النسخة العربية
49
33
16
2020
1729 /3/1/ 2019
Antériorité du jugement – Conditions.
Attendu que la cour, en s'appuyant sur le jugement de première instance pour affirmer l'antériorité du jugement, alors que le jugement de première instance dans son motif n'a pas traité du litige relatif au partage de la boulangerie objet de la demande, mais a considéré que le litige n'avait pas été soumis à la cour pour qu'elle statue à son sujet, a violé les dispositions de l'article 451 du code de procédure civile et a exposé sa décision à la cassation.
Cassation et renvoi.
Au nom de Sa Majesté le Roi et conformément à la loi.
Attendu qu'il ressort des pièces du dossier et de la décision attaquée que le demandeur (A.A.) a présenté le 13/03/2017 une requête auprès du tribunal de commerce d'Oujda, exposant qu'en vertu d'un partage judiciaire numéro 3045 daté du 28/04/1993, il est sorti avec son frère, le défendeur (M.A.), propriétaire d'un bien comprenant deux logements, un inférieur et un supérieur, et une boulangerie, et qu'ils étaient convenus d'équiper le demandeur pour la boulangerie et que le défendeur en assurerait la gestion, mais que ce dernier ne lui avait pas permis de percevoir sa part des bénéfices depuis le début de l'exploitation en 1995, et qu'il avait transféré la boulangerie à (…) sans l'en informer, et qu'en vertu de la décision numéro 526 émanant de la cour d'appel de Nador en date du 12/10/2016 dans le dossier numéro 277 / 1615 / 16, l'indivision entre les parties a été constatée uniquement pour les deux logements à l'exclusion du fonds de commerce de la boulangerie, demandant l'ordonnance du partage à son sujet, la réalisation d'une expertise comptable afin de lui permettre de percevoir sa part des bénéfices fixée à la moitié, avec réserve de son droit à présenter ses demandes après l'expertise, et qu'après l'accomplissement des procédures, un jugement a été rendu rejetant la demande, confirmé en appel par la décision attaquée en cassation.
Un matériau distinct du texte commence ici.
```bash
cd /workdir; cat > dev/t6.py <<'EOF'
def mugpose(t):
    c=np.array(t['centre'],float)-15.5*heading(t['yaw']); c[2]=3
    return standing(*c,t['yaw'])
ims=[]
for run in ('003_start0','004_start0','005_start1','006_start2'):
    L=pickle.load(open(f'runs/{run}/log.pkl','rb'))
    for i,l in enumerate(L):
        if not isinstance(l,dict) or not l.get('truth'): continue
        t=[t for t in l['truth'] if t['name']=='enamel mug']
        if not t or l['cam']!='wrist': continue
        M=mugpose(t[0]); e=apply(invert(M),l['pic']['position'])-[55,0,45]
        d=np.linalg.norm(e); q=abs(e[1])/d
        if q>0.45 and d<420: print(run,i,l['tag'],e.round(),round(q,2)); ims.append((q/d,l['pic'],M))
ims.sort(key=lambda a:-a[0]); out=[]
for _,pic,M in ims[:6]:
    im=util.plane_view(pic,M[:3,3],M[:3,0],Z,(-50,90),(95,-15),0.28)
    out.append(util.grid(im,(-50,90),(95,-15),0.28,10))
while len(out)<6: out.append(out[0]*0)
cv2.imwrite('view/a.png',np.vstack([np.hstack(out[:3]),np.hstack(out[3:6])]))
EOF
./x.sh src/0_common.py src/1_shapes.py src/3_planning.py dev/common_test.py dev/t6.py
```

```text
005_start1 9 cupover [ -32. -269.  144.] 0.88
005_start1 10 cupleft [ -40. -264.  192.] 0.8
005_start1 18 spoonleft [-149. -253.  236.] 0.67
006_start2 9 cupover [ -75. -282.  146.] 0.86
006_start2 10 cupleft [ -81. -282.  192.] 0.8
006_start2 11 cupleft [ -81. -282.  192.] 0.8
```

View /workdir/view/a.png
S'agissant du premier moyen : Attendu que le pourvoyant reproche à la décision d'avoir violé les dispositions des articles 418 et 450 du code de procédure civile, en ce que la juridiction dont elle émane a motivé sa décision en disant que : "Il ressort des pièces du dossier que le litige concernant la propriété de la boulangerie située à (…) a déjà été soumis au tribunal de première instance de Nador à l'occasion de l'examen de l'action introduite alors par (M.A.), l'intimé en appel actuellement, contre (A.A.), l'appelant actuellement, objet du dossier numéro 2299 / 11 / 2014, et qu'il a été jugé pour motif que, après examen des pièces du dossier, il est apparu que la propriété du four lui revient, le demandeur étant titulaire d'une licence délivrée par la collectivité pour l'exploitation de la boulangerie en son nom et pour son compte exclusif, et que l'expertise réalisée a porté sur l'ensemble de l'immeuble avec toutes ses installations sans en exclure aucune partie, y compris le local où se trouve la boulangerie… et que ledit jugement a été confirmé dans ses dispositions par la décision d'appel numéro 526 en date du 12/10/2016 dans le dossier numéro 277 / 1615 / 2016, de sorte que la cour d'appel, auteur de la décision susmentionnée, a adopté les motifs du jugement de première instance, notamment sans apporter un motif propre qui contredirait ce à quoi le jugement de première instance s'est référé concernant le point mentionné". Or, il se trouve que la décision d'appel émanant de la cour d'appel de Nador dont il s'agit n'a pas repris les motifs du jugement de première instance, mais a motivé par un motif contraire à celui de ce dernier : "dès lors que le pourvoyant lui-même n'a pas présenté de demande contraire concernant ce sur quoi il se plaint à ce stade, comme il ressort de la requête introductive d'instance, laquelle n'a pas abordé sa mention dans l'objet de l'action, et la règle est que le tribunal ne statue que dans les limites de la demande, ce à quoi le jugement intimé s'est conformé et a statué sur le litige conformément à la loi".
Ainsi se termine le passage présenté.